Well, if you want bots to be aware of it and such, any solution revolving only the existing actors the game already provides will be exceedingly complicated to even next to impossible to make it work as perfectly well as you want.
In other words, you probably cannot do this without custom code.
Speaking of which, I do have something in mind, which would just involve a mover and a custom actor to manage all of this.
But this is all very high level and conceptual, right out of my head, so a lot of the code details I am going to talk about may not work as well as in theory, so it's up to anyone willing and up to the task to test it or identify the problems with this approach.
The first thing to keep in mind is that this is actually a rather simple problem, mostly due to the fact that code-wise, all you have to worry about is whether something is in one side of 1 axis or the other, namely all you have to worry about is the Z-axis alone, and how to handle actors whose locations are below a specific Z-axis value (where the lava supposedly is).
It's just a bit worksome because of a fair number of things you have to take into account, especially AI-wise.
So, first off, you need to set up a mover: this mover is solid (not a sheet), although it can be thin (maybe 32uu or wider, doesn't matter much as long as it has collision), and it represents the lava.
With this mover you don't do any special setup, other than the visuals and such, and its initial position, although for it to work best it shouldn't either be very thick or the pivot should reside on the surface of the mover that represents the actual lava surface.

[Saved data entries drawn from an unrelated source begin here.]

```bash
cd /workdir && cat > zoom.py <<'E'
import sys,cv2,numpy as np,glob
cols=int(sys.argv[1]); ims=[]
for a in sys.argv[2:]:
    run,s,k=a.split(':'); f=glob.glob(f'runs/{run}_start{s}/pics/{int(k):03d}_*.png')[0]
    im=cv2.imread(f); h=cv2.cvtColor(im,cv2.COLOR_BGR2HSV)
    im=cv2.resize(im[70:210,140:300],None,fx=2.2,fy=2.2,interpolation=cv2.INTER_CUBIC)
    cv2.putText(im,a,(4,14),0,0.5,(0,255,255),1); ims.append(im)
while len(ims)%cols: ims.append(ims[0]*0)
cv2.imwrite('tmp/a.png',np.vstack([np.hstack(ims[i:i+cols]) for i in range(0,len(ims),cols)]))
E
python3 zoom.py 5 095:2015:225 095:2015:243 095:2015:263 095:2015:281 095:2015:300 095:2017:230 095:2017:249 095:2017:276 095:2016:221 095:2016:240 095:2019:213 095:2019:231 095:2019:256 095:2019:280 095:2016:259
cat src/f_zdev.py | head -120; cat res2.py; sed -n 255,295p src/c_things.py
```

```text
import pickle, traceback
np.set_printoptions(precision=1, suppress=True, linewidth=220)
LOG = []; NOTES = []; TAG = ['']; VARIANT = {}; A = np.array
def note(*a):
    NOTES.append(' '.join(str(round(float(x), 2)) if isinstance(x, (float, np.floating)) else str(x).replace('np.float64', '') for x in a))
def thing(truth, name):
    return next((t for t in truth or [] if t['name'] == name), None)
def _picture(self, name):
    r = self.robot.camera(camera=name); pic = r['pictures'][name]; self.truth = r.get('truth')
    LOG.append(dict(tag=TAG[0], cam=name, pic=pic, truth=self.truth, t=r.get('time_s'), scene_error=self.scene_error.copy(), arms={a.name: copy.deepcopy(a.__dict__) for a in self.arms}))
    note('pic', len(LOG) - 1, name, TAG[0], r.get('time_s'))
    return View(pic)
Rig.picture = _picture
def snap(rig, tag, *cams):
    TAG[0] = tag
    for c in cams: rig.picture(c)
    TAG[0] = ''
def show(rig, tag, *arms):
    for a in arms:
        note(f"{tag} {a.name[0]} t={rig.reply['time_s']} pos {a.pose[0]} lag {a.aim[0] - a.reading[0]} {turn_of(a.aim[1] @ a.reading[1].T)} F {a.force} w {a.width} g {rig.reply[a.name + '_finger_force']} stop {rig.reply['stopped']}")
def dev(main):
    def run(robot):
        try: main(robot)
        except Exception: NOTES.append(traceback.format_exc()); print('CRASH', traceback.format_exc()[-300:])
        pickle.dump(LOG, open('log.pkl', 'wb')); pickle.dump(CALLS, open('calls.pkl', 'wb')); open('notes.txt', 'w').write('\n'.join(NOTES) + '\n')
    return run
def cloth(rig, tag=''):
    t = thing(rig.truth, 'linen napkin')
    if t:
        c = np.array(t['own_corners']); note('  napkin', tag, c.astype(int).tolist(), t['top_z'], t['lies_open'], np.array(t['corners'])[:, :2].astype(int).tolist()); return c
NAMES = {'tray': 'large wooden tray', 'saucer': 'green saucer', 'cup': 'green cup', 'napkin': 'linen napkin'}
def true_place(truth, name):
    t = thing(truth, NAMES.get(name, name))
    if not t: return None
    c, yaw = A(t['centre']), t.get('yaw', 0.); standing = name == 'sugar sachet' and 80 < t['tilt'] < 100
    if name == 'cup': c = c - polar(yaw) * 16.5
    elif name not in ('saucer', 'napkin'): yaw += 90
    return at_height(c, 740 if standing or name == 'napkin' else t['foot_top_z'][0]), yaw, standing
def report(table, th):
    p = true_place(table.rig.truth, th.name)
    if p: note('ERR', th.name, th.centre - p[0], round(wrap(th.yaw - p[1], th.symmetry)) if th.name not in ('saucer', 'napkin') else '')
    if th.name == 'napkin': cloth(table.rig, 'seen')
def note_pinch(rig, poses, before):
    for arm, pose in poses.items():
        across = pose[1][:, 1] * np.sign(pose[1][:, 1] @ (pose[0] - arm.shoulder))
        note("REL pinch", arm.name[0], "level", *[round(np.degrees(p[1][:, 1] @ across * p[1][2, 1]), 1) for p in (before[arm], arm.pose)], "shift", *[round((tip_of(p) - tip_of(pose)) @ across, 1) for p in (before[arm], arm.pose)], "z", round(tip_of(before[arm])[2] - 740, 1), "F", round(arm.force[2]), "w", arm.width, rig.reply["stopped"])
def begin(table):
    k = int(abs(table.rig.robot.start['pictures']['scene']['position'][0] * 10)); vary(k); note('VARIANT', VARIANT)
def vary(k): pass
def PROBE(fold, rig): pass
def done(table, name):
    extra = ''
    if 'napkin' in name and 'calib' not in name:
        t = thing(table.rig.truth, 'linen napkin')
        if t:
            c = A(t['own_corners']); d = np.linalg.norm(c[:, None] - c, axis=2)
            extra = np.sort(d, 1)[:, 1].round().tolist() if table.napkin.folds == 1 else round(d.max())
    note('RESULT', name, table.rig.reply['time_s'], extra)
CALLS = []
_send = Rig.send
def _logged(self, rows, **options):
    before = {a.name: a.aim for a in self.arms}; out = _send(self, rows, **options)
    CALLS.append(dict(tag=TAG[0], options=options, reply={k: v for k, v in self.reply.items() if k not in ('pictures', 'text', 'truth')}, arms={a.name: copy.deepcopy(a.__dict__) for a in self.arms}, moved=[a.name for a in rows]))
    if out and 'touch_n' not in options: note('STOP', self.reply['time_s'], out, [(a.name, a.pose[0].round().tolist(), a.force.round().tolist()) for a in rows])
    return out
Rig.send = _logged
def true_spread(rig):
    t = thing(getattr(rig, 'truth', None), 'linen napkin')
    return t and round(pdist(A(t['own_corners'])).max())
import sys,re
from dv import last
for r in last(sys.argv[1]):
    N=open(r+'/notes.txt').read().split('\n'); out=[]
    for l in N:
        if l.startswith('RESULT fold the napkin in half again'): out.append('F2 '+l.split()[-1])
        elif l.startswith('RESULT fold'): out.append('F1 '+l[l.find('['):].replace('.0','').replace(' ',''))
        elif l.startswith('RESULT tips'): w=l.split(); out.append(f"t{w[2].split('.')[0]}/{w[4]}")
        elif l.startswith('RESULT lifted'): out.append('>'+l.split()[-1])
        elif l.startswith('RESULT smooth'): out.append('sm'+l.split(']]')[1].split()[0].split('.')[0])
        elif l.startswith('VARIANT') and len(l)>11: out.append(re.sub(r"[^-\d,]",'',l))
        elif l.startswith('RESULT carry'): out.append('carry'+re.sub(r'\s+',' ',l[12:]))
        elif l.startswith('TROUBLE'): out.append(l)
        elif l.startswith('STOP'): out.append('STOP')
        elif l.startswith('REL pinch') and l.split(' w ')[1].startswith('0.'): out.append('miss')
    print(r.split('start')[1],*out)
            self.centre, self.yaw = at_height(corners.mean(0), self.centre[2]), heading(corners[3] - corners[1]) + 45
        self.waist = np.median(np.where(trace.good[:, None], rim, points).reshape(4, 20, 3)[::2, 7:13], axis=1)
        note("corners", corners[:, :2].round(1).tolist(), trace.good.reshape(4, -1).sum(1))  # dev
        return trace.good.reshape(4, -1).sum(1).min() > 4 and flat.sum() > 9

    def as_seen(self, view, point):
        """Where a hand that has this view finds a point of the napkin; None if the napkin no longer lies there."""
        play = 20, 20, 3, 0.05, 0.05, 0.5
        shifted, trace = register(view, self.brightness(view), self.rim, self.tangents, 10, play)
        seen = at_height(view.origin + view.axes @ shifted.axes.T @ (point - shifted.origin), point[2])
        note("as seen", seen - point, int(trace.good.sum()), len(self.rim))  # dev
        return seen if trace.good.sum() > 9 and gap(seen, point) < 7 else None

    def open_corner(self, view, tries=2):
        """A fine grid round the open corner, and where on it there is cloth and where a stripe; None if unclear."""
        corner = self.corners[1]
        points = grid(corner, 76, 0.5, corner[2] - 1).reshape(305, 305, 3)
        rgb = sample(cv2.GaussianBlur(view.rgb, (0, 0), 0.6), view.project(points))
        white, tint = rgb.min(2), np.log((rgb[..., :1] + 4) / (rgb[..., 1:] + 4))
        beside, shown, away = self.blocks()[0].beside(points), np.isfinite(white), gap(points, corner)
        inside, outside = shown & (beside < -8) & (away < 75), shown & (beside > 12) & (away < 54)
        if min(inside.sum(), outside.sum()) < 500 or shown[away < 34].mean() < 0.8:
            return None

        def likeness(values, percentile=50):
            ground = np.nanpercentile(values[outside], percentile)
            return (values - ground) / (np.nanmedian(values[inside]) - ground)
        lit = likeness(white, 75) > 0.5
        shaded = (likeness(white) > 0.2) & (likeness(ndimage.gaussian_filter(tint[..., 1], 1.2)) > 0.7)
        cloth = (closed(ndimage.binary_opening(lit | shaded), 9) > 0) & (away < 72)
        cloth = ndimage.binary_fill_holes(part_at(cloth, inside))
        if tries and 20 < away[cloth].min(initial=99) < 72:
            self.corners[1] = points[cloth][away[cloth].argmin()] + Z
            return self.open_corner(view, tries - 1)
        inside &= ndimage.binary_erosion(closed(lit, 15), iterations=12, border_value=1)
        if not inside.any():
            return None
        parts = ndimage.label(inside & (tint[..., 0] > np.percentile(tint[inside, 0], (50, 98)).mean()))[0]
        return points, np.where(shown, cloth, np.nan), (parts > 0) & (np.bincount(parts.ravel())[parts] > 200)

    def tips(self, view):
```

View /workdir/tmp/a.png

From here, we advance with the actual actor: the idea here is to build a custom actor, something you place in the map (maybe something extending from
Info for example), which simply has a few editable fields specific to the lava: the mover reference or tag that will act as the lava surface and the rate at which it rises.
And then, the real magic will be the code within this custom actor, which will simply need to do the following set of tasks:
- at the start, set the mover automatically so that any touch or bump with it causes an event sent to this actor (maybe by setting BumpEvent, or maybe using some other more elegant solution);
- every tick, move the lava mover up in the Z-axis at the rate that was set;
- upon getting bumped by any actor, apply something equivalent to death to it in the case the actor is "killable" in some sense: kill the Pawn using the Died method, destroy projectiles, etc;
- with a slower timer (maybe called 5x to 10x per second, so set to 0.2 or 0.1 seconds, repeating), check if there's any actor below the mover (using the current mover location Z axis), and "kill" it if applicable;
- for Playerstarts below the lava point, they should be deactivated (bEnabled=False);
- for all NavigationPoints below the lava point (Pathnodes, InventorySpots, etc), they should have their cost greatly increased (ExtraCost += 1000000, idk);
- all Inventory should be destroyed below the lava point as well.
From here, I am not sure if more than this is needed to make the bot to stay the hell out from the lava and take paths away from it.
But if this isn't enough, either by the cost increase not being enough or not being applicable in runtime (the details how it works escape me after so many years), in this actor you may iterate through all the bots and instruct them directly to not take those paths, by spawning "carrots" in from of them to lead them (think BotBurguer kind of thing) or to instill them fear, or anything else, there are plenty of ways to force a bot to do what you want.
And lastly, for the overall experience to be believable, this custom actor could also spawn effects and play sounds during the bumps to make it actually look like they hit lava, as well keep actors with an ambient sound in them near each player (locally in case of online play) to play a lava looping ambient sound.
Furthermore, if you wish the lava to not kill immediately and just apply damage over time, that may be more tricky, but here we can take a page from Fortnite itself (which made this exact mode a while ago), and before they had the support for players to able to "swim", they made the lava to just make the players jump, while taking damage each time they touched the lava.
Feel free to search up videos with something like "Fortnite floor is lava" to see what I mean.